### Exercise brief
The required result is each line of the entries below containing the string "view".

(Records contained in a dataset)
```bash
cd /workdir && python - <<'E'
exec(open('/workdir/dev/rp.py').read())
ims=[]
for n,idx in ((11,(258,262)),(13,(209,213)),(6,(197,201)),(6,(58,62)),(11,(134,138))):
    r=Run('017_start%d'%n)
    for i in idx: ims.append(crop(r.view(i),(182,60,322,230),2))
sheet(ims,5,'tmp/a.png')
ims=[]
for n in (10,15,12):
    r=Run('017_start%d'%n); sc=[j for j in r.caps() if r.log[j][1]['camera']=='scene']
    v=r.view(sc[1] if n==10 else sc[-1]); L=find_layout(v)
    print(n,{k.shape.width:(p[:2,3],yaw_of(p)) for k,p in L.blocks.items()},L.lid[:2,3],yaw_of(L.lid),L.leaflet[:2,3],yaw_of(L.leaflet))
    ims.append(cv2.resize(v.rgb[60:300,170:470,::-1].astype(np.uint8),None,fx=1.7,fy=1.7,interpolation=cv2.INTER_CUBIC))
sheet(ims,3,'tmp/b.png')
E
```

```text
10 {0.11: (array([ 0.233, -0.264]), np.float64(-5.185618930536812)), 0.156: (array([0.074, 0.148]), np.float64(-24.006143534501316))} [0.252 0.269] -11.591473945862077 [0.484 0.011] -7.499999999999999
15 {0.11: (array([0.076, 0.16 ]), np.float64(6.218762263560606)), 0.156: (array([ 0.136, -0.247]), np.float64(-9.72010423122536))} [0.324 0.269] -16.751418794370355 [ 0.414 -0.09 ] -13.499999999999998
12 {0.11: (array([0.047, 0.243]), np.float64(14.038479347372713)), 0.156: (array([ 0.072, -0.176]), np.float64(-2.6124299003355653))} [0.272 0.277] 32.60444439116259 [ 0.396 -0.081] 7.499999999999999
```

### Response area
    for i in idx: ims.append(crop(r.view(i),(182,60,322,230),2))
    v=r.view(sc[1] if n==10 else sc[-1]); L=find_layout(v)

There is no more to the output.